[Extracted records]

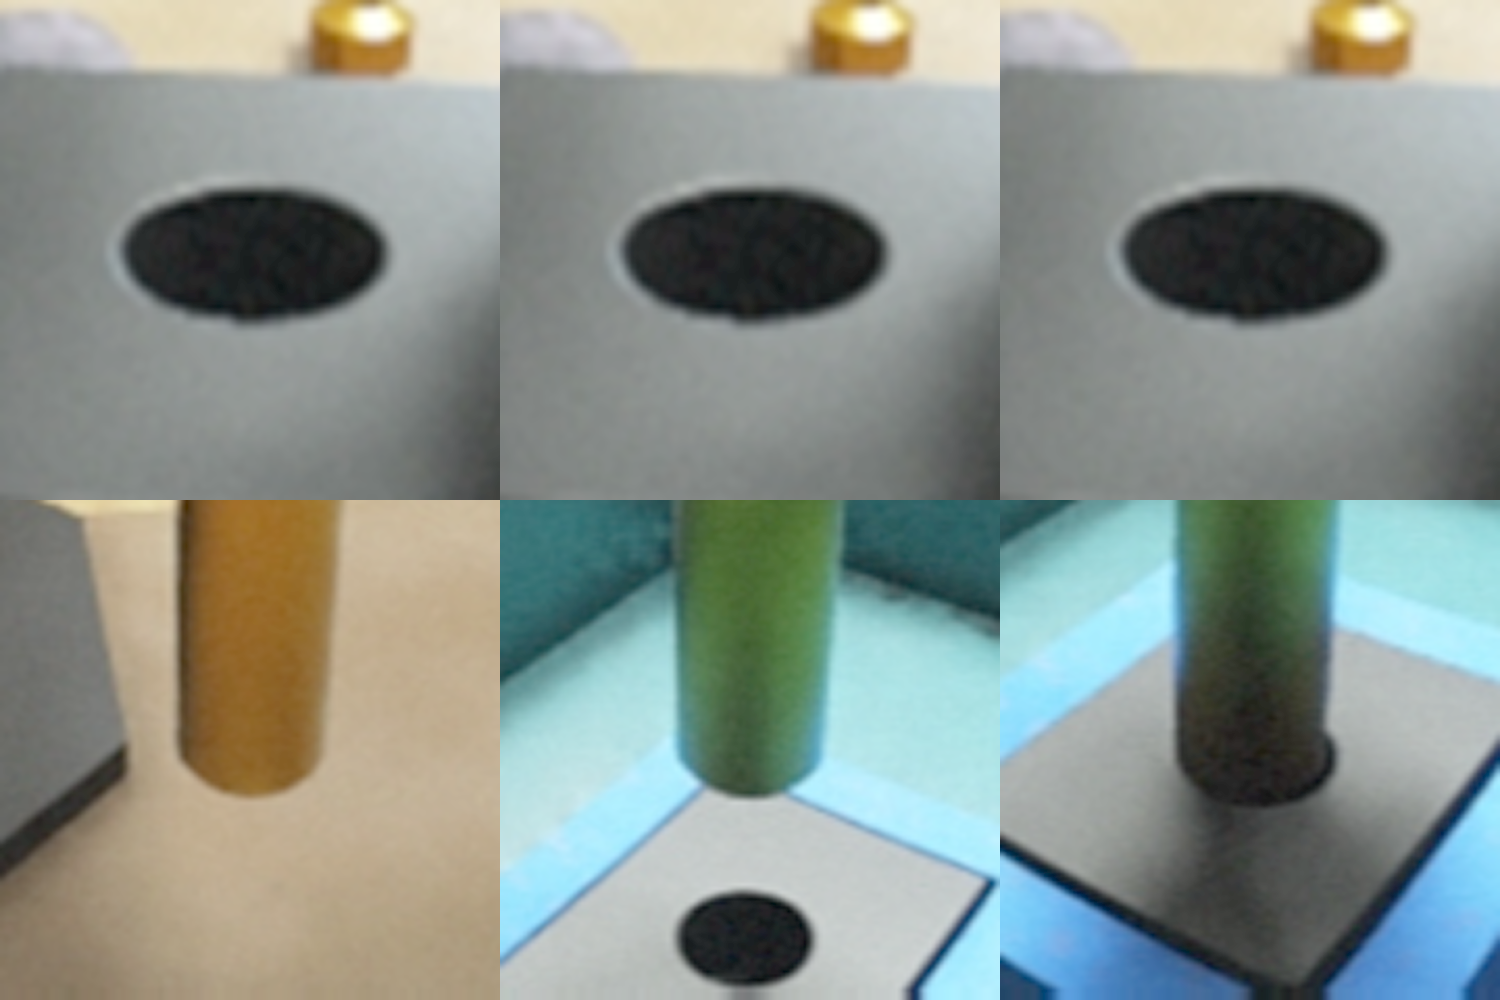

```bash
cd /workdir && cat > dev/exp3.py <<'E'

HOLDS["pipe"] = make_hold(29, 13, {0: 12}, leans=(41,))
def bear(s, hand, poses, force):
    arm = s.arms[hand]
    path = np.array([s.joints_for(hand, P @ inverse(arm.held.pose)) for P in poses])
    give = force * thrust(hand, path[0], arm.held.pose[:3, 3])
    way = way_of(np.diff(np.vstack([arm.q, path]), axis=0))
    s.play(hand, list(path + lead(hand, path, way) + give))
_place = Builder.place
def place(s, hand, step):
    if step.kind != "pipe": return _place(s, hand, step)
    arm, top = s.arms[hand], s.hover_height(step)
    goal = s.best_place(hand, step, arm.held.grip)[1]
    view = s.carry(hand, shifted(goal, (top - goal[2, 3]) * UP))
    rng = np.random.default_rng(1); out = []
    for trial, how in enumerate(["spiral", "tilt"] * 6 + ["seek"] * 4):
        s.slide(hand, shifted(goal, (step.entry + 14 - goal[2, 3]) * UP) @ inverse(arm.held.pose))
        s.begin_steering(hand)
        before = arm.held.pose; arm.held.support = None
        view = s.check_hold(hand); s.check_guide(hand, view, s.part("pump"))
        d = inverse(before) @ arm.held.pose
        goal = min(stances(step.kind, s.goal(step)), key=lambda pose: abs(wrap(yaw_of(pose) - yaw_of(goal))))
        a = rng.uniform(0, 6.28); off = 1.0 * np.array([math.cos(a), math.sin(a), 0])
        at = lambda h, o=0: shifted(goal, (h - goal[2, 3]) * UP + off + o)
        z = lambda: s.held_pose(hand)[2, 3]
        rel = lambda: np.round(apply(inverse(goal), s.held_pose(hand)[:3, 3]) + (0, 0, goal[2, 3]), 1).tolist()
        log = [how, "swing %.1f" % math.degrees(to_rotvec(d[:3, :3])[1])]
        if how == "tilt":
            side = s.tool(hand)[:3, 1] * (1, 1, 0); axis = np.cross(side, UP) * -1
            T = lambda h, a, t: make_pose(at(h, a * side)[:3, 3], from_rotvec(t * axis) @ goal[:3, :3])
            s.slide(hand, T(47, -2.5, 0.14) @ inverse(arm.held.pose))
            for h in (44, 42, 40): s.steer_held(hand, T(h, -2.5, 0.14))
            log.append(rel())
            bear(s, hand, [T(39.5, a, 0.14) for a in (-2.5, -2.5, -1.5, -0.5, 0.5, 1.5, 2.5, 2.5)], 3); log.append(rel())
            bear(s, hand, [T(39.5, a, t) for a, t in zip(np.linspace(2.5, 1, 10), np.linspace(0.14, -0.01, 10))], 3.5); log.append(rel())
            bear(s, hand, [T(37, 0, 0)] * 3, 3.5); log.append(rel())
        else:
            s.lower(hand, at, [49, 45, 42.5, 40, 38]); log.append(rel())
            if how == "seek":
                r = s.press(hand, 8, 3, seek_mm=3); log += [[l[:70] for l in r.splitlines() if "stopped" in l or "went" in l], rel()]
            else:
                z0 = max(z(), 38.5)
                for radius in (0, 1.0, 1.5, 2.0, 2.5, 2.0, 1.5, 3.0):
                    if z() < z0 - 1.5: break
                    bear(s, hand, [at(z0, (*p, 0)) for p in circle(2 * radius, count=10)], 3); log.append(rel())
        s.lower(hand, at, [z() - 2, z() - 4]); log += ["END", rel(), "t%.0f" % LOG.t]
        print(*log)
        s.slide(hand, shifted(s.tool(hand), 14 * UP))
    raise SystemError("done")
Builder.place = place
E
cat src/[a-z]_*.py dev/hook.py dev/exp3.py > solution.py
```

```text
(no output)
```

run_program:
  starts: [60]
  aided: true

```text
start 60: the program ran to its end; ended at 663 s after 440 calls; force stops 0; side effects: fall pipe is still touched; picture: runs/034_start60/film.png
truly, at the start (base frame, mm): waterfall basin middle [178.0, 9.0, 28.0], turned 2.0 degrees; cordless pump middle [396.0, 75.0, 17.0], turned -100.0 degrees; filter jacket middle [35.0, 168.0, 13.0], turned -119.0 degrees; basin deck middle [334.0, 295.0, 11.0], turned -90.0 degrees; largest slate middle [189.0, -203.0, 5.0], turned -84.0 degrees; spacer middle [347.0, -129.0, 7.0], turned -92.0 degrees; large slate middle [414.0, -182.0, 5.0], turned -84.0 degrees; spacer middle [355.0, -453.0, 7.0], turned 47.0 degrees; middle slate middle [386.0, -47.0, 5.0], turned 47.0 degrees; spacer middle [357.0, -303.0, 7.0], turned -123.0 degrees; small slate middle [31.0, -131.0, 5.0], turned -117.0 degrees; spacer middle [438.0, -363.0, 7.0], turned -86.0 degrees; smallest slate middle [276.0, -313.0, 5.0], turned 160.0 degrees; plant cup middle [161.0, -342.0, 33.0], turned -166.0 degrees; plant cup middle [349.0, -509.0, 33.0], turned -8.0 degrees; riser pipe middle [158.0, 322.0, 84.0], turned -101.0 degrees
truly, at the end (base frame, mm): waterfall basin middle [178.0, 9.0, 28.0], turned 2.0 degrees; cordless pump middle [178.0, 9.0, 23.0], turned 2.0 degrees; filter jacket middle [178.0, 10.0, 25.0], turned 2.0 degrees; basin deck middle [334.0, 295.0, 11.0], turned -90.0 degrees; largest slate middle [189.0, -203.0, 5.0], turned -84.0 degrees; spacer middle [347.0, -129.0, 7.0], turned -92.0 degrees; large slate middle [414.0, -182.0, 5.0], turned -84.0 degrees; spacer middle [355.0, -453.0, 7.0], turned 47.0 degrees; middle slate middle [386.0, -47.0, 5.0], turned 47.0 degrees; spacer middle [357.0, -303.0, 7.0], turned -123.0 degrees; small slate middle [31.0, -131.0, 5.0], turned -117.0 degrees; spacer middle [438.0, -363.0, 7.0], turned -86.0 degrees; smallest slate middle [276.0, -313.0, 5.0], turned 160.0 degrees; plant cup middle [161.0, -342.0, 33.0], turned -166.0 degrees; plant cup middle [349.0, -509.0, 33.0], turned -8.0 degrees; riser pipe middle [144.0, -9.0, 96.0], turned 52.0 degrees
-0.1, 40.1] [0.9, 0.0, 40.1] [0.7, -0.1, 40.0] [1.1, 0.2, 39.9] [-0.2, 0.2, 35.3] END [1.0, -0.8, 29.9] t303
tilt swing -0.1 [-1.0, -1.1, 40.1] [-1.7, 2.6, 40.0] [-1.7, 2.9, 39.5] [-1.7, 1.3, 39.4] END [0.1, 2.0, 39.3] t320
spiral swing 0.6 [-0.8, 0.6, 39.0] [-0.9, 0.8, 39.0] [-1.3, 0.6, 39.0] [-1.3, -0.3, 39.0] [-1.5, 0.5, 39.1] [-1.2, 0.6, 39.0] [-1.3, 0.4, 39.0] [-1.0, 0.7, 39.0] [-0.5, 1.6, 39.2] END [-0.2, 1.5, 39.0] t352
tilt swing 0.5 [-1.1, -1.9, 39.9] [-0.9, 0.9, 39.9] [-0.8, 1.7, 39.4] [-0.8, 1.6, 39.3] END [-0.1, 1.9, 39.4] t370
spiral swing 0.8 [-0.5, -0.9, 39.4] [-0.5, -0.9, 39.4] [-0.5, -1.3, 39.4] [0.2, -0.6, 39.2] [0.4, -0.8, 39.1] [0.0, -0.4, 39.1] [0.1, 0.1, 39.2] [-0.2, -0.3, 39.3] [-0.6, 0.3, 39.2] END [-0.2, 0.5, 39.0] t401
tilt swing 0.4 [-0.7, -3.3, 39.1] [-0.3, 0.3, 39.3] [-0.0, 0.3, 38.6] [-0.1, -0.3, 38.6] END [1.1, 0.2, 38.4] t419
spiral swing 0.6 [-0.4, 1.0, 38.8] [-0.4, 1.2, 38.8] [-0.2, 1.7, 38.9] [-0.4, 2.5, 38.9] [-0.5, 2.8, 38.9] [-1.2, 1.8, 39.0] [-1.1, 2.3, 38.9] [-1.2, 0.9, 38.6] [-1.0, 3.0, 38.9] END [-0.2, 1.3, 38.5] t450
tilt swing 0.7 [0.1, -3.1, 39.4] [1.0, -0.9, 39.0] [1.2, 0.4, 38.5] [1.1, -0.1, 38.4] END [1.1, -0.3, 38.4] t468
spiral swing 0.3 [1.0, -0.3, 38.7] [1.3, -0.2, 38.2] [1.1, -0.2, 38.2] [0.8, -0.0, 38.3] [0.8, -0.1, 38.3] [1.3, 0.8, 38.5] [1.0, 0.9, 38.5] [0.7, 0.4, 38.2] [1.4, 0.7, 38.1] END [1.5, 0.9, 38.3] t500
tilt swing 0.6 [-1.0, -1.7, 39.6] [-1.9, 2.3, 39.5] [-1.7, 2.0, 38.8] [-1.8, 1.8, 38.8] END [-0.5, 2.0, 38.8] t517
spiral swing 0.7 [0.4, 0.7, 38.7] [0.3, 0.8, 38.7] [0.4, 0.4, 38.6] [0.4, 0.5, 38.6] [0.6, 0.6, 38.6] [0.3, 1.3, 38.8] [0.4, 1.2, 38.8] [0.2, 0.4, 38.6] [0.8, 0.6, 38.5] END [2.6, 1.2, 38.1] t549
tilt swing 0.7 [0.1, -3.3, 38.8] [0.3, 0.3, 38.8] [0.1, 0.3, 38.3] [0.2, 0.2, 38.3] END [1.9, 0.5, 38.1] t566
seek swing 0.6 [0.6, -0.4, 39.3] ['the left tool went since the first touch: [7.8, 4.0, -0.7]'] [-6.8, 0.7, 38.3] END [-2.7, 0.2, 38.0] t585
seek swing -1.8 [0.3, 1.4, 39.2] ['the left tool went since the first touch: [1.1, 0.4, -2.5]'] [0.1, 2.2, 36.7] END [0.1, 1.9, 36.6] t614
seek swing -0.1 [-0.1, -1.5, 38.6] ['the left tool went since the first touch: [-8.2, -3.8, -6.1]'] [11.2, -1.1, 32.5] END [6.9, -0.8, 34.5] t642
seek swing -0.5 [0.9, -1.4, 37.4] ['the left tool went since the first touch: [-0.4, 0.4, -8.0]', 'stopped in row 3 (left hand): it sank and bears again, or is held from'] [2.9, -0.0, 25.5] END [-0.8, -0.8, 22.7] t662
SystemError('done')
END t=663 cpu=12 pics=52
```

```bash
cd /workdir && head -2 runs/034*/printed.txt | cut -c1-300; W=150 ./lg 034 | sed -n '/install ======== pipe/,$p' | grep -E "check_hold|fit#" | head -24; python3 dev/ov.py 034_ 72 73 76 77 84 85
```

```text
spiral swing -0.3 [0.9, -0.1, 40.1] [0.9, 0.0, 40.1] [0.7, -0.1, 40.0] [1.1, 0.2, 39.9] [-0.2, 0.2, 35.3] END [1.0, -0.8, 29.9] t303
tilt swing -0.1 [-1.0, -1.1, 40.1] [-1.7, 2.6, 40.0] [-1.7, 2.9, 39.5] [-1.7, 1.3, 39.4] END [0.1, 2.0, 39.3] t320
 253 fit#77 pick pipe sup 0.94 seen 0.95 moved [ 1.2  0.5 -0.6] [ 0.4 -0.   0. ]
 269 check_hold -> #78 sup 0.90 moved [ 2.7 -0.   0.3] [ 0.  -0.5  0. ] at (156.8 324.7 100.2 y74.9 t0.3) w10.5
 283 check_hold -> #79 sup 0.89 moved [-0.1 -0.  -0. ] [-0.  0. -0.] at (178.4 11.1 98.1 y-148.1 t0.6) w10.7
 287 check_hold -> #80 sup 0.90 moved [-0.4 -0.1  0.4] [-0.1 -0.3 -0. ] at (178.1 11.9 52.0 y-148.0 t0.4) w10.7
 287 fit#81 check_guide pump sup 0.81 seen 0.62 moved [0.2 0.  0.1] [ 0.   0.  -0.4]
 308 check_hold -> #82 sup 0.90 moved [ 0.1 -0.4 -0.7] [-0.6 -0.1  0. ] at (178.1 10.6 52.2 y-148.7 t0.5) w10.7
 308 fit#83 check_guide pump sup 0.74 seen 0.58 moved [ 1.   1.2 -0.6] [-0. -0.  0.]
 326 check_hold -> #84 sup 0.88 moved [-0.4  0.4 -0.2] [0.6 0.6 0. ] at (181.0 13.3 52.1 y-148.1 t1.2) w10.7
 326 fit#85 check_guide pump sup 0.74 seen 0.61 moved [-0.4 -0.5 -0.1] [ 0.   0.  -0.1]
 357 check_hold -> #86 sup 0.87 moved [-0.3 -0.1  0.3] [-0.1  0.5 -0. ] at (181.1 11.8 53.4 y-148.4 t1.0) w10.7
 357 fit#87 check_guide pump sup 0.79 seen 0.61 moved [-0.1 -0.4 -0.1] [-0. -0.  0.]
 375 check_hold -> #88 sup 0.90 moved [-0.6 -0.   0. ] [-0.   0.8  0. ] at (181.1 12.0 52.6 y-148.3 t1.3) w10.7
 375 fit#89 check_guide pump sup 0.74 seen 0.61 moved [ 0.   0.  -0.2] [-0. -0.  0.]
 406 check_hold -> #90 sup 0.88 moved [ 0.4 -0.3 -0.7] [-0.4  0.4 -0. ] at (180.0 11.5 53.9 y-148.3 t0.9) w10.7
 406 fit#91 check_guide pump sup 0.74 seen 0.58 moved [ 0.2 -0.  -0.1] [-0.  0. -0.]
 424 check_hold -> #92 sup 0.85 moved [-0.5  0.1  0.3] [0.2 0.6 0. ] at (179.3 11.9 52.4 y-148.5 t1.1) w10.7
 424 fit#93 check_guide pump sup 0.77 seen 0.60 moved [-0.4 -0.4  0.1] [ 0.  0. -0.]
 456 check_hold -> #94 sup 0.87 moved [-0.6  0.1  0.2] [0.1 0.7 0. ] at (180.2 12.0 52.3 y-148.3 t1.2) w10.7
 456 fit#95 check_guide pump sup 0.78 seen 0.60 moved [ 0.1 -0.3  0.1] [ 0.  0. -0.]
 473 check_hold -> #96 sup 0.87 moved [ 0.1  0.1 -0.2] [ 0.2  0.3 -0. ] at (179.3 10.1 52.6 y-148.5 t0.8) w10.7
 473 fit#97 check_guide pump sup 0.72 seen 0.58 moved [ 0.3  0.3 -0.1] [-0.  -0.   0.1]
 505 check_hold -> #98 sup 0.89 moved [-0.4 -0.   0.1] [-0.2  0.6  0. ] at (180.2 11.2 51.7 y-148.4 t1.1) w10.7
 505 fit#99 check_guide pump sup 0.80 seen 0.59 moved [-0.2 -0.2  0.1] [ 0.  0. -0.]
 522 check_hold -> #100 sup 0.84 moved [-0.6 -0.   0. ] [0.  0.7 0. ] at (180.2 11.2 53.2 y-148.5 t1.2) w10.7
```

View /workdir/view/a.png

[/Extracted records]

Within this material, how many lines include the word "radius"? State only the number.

2